Upstate News

February 24, 2006
Doretta Royer 315 464-4833

University Hospital acquires super-fast imaging system

SYRACUSE, N.Y.- University Hospital is the only hospital in the region to acquire a LightSpeed VCT, the most advanced computed tomography imaging system available from GE Healthcare. The VCT (Volume Computed Tomography), housed in University Hospital’s Emergency Department, produces 64 images in one 0.35-second rotation, providing doctors with new diagnostic power, including CT angiography and rapid tests for help in diagnosing patients with chest pain. The VCT is maintained and operated by the hospital’s Department of Radiology.

According to David Feiglin, M.D., professor and chair of the Department of Radiology, the VCT will benefit patients in several ways. “University Hospital is the only hospital in the region to have this VCT capability in its Emergency Department, giving doctors and patients immediate access to a highly powerful and accurate CAT Scan when needed,” he said. “This is particularly important for University Hospital since it is designated by the state health department as the level one trauma center for our region.”
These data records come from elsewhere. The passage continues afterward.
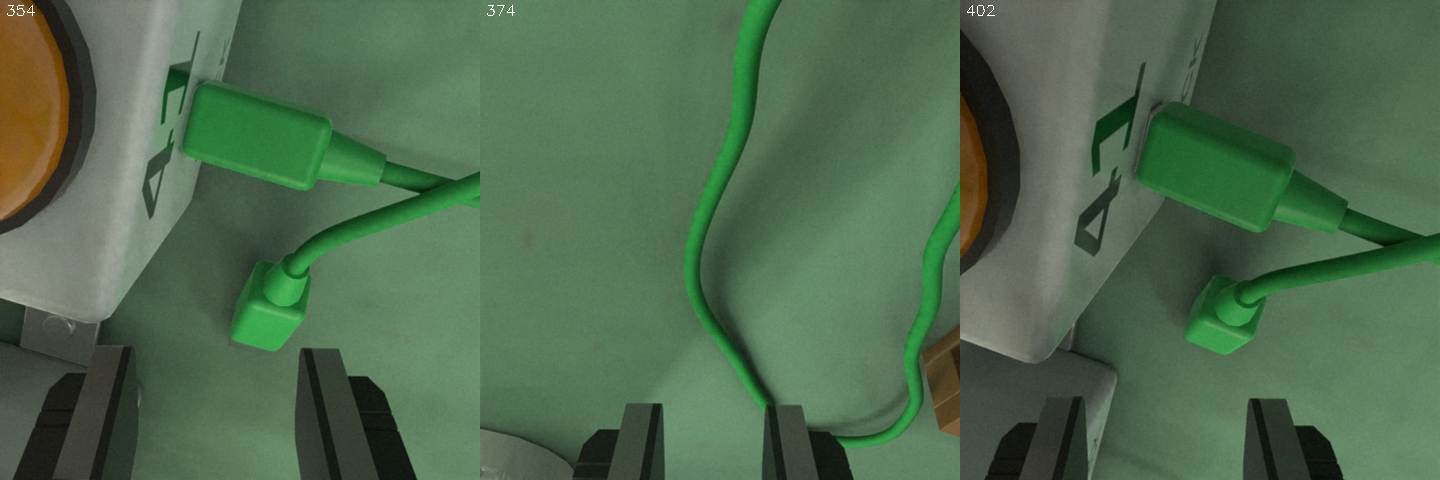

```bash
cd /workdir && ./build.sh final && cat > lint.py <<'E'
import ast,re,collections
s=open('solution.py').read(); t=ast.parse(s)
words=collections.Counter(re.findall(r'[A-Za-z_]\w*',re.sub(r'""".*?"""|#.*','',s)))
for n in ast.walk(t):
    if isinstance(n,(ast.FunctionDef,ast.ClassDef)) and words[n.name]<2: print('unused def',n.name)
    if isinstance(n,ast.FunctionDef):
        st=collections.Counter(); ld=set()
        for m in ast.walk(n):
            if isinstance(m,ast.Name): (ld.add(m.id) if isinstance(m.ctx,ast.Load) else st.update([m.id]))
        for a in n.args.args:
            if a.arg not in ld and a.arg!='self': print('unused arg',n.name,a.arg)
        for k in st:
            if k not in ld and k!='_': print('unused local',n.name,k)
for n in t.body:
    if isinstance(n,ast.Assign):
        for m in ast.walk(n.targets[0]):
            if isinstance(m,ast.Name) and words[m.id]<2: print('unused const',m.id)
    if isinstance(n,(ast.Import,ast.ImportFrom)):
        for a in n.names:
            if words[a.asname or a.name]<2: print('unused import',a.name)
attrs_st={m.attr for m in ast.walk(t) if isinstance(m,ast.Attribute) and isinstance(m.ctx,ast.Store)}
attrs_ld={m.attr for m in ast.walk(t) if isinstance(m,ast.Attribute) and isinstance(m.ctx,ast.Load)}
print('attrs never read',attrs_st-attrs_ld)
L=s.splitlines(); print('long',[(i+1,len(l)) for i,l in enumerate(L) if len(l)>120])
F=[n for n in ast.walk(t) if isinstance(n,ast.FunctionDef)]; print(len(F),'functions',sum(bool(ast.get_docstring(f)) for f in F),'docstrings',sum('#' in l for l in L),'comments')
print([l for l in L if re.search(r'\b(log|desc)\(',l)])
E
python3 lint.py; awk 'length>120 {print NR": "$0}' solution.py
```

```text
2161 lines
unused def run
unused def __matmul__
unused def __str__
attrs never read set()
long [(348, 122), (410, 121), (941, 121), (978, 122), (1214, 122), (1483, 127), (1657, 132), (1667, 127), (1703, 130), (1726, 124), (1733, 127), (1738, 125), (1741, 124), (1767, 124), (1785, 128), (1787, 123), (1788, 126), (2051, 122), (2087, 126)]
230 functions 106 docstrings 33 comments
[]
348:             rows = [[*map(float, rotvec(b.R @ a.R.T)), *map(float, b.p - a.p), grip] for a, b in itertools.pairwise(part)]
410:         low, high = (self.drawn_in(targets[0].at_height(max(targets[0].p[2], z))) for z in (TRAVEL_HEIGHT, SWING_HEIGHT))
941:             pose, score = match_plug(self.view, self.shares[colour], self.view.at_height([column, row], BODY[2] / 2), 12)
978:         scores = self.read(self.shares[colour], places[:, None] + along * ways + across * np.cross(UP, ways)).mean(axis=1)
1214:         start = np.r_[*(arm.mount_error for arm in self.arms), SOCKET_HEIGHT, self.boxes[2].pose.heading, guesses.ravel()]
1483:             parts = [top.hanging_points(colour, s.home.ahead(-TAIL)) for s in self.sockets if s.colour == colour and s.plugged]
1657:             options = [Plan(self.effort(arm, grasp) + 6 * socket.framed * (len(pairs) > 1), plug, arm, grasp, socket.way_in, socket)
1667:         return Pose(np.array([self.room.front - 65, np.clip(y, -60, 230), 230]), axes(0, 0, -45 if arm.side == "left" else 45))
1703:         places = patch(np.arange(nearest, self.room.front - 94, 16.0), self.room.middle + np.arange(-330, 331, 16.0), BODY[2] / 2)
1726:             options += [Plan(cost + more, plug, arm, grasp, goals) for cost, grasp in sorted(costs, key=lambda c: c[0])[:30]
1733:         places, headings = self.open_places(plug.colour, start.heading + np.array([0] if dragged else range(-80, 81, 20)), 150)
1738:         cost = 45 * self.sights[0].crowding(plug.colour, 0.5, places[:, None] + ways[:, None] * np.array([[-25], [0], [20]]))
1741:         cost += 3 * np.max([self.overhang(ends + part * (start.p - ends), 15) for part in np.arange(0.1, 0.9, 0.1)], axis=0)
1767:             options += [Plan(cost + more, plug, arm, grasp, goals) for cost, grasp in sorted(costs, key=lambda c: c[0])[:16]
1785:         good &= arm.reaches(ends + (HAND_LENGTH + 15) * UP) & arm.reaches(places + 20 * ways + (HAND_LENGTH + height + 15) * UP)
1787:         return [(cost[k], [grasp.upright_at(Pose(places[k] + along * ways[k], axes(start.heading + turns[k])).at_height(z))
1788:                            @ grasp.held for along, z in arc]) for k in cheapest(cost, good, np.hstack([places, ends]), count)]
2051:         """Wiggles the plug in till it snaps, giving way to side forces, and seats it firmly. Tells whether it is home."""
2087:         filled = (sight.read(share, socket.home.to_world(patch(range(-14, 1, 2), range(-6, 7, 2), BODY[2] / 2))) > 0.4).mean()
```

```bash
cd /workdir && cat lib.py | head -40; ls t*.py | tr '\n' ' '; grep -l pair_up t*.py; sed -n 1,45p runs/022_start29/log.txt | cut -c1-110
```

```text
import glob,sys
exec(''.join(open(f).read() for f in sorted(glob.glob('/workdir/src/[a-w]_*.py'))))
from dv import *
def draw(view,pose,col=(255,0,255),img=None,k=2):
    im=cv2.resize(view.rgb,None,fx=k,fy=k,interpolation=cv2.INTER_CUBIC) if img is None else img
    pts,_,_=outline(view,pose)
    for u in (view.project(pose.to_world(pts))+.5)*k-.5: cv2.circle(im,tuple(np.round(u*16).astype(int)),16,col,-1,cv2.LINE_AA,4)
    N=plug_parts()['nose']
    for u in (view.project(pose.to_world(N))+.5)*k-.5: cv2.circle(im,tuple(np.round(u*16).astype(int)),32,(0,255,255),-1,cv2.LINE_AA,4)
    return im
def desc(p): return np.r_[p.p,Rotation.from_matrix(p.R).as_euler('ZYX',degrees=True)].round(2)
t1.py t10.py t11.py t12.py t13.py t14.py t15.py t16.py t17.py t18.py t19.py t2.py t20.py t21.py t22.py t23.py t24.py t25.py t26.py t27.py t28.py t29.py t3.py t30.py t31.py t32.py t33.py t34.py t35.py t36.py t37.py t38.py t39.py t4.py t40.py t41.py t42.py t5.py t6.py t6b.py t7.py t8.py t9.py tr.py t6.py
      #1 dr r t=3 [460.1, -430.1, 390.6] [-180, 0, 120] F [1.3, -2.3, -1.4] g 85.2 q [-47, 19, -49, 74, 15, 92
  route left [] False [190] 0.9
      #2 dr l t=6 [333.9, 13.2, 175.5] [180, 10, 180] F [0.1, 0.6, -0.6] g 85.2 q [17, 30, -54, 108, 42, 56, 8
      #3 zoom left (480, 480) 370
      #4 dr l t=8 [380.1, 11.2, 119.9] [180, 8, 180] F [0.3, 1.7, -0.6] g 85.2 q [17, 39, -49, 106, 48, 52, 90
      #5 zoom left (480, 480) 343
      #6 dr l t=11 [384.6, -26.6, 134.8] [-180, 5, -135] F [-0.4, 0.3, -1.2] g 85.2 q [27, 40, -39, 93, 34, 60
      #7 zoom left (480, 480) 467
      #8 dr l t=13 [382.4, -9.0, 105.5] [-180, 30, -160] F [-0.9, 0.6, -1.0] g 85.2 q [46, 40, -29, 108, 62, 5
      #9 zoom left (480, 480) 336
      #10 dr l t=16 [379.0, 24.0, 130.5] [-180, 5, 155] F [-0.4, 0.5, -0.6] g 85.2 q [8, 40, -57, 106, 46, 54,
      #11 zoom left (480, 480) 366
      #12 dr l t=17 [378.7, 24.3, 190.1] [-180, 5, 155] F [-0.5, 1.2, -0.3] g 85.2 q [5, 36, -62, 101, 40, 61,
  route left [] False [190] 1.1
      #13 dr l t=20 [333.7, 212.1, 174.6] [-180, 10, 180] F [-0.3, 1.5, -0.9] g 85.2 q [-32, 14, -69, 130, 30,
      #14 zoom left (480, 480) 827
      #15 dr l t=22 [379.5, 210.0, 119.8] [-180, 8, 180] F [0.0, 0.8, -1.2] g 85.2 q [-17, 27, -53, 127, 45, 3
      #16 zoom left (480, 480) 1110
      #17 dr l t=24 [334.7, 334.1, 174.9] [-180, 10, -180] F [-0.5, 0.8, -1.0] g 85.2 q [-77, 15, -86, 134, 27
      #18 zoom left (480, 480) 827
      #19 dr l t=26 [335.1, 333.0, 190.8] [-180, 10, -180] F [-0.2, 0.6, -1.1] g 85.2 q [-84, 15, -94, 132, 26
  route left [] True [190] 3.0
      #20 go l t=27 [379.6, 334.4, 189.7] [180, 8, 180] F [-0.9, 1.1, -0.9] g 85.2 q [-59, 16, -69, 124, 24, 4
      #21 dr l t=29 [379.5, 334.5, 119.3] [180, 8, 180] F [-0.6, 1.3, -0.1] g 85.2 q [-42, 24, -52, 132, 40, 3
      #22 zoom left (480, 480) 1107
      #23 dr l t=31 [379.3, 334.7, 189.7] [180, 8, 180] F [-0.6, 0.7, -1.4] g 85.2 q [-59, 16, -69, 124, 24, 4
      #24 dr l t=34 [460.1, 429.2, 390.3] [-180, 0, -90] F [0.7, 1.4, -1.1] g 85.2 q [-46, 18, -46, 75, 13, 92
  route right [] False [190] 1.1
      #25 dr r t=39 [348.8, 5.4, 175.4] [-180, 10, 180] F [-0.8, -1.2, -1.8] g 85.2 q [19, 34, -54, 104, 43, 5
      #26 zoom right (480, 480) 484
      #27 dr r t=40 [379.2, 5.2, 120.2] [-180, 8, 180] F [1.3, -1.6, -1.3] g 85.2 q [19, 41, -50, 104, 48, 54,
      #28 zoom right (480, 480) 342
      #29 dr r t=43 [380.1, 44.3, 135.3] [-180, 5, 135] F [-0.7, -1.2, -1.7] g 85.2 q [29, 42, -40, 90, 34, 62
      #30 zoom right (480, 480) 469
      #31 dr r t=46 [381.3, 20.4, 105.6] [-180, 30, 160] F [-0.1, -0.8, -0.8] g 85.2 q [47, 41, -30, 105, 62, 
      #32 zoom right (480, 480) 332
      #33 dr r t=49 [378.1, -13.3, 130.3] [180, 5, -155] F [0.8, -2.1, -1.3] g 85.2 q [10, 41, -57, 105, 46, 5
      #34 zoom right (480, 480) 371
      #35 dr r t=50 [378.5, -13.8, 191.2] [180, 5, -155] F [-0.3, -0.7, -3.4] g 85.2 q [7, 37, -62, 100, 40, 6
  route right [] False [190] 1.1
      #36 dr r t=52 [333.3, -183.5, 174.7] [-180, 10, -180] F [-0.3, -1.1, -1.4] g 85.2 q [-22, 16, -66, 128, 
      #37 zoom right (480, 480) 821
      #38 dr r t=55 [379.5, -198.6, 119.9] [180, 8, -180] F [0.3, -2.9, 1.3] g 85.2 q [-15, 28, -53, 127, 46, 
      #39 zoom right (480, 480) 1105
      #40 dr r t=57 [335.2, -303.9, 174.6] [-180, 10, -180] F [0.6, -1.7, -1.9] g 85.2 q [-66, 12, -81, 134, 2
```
According to Feiglin, the VCT also brings a new era in imaging by offering doctors with an innovative way to diagnose cardiovascular disease. “We are currently using the VCT for more traumatic-related injuries,” he said. “However, within a few months, we plan to use the system to perform new and enhanced procedures such as CT coronary angiography to better evaluate patients who are suffering from chest pain.”

In this capacity, the LightSpeed VCT allows doctors to capture images of the whole heart and coronary arteries in just five heartbeats, providing clearer images of cardiovascular anatomy and a shorter breath hold for sick and elderly patients. It also gives doctors in a single fast scan the ability to rule out aortic dissection, pulmonary embolism and coronary artery disease, three of the primary causes of mortality in patients with chest pain.

Another advantage of the VCT is that it offers the speed and resolution required for rapid imaging of blood vessels in the brain. “This enables physicians to quickly diagnose a stroke and to determine the extent of damage, making a complex procedure easier and more routine for the physician,” Feiglin said.

In a single rotation, the new GE LightSpeed VCT system creates 65 high-resolution anatomical images as thin as a credit card, consequently breaking barriers in speed and accuracy of patient exams.

A Computed Tomography (CT) system, also known as a CAT Scan is a medical diagnostic tool that allows the visualization of internal structures within the human body, aiding doctors in diagnosing disease, viewing internal abnormalities and assessing the extent of trauma damage.